Stories from the Road: Deer Without Fear

My mother’s relationship with the deer in her community has been fodder for a great many of my articles over the years.  She has named half a dozen of them.  They give birth in her yard.  They eat out of her hand.  They watch her from outside her kitchen window and start gathering in the back yard when she approaches the door.  Cattle feed and watermelon rinds will do that, apparently.

My mother is the gentlest soul I know.  Seeing her interact with the deer kind of makes sense, in a weird sort of way.  Dad’s relationship with them is somewhat more puzzling.  Although certainly a gentle soul himself, Dad was the one who taught me to aim a rifle at one of these creatures and shoot to kill.  I spent my entire childhood staring up at the mounted head of a deer the size of a small cow.  My dad’s work.  I ate many a mess of chicken fried steak made with venison — cooked by my mom, so I guess she is complicit as well, in a way.  And now the great deer slayer is feeding them cantaloupe — not to fatten them up, but just because it is pleasant, peaceful way to pass a decade or two.

And I’m part of the hypocrisy as well now.  Two of them ate pellets out of my hand during my recent trip to Burnet.  They had no way of knowing, of course, that I had snuffed out the life of a couple of their Alabama cousins in recent months.  But I knew.  And like my parents, I saw no conflict of interest.  I enjoyed the one, I enjoyed the other.

I’m trying to see this phenomenon from the perspective of the deer.  All of their instincts are telling them to stay far away from the humans.  But they pose no obvious threat.  And the food is good.  Everyone else is buying in, so why not?

Let’s expand on that thought a bit.  But instead of deer, let’s talk about sheep.  Jesus’ sheep.

Anyone who has spent quality time in the Lord’s fold knows the truth of Paul’s words in Acts 20:29-30.  Wolves sometimes look like sheep.  Sometimes they used to be sheep — even leaders among the sheep. 
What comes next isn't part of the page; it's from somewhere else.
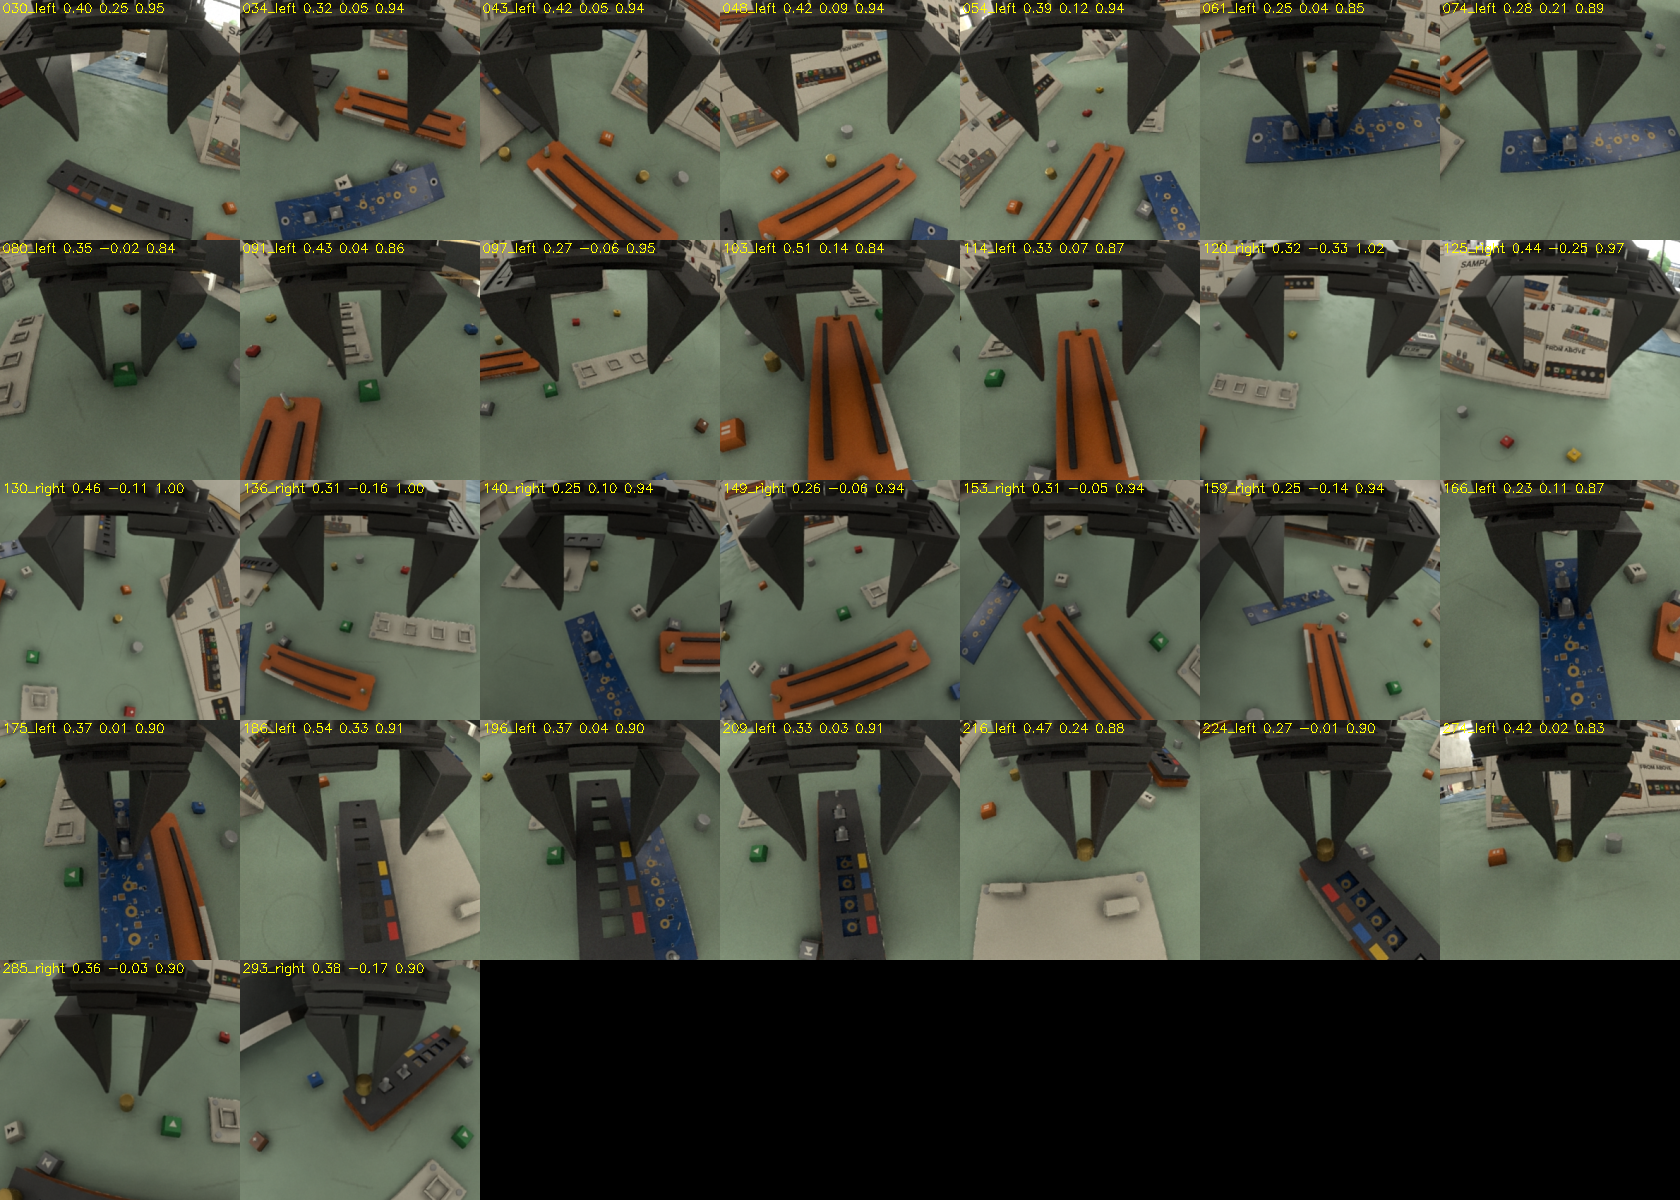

The sheep convince themselves that their instincts are flawed because it is in their short-term interest to think so.  The flock is at peace.  No one is starving.  No predators threaten from the outside.  And the wolves-in-disguise do actually serve the interests of the sheep from time to time.  But a wolf is a wolf.  And the wolf serves himself, first and foremost.  The hireling of John 10:12-13 is in the end no better than whatever or whoever it is that poses a threat to the sheep.  Only one whose agenda is uncluttered, such as the good Shepherd Himself (John 10:11), can be trusted with the lives of the sheep.

Read Ezekiel 34:1-4.  The wolf will eat the sheep.  It is only a matter of time and circumstance.

It is ultimately the job of the deer, and the sheep, to protect themselves.  God has given them — us — the wherewithal to do so.  We honor those who feed us the bread of life (Galatians 6:6), but we test the words of all those claiming to be guided by the Spirit (1 John 4:1).   We submit to elder authority whenever we can do so in harmony with God’s word (Hebrews 13:17), but we accept credible testimony against them and act accordingly (1 Timothy 5:19-22),  Passages such as Romans 16:17-18 and Titus 3:10-11 must be respected and obeyed, particularly when the troublemaker under consideration is trusted with the souls of his brethren.

Diotrephes must be identified, branded, and (if he does not turn) banished.  His soul, and the body of Christ, depends upon it.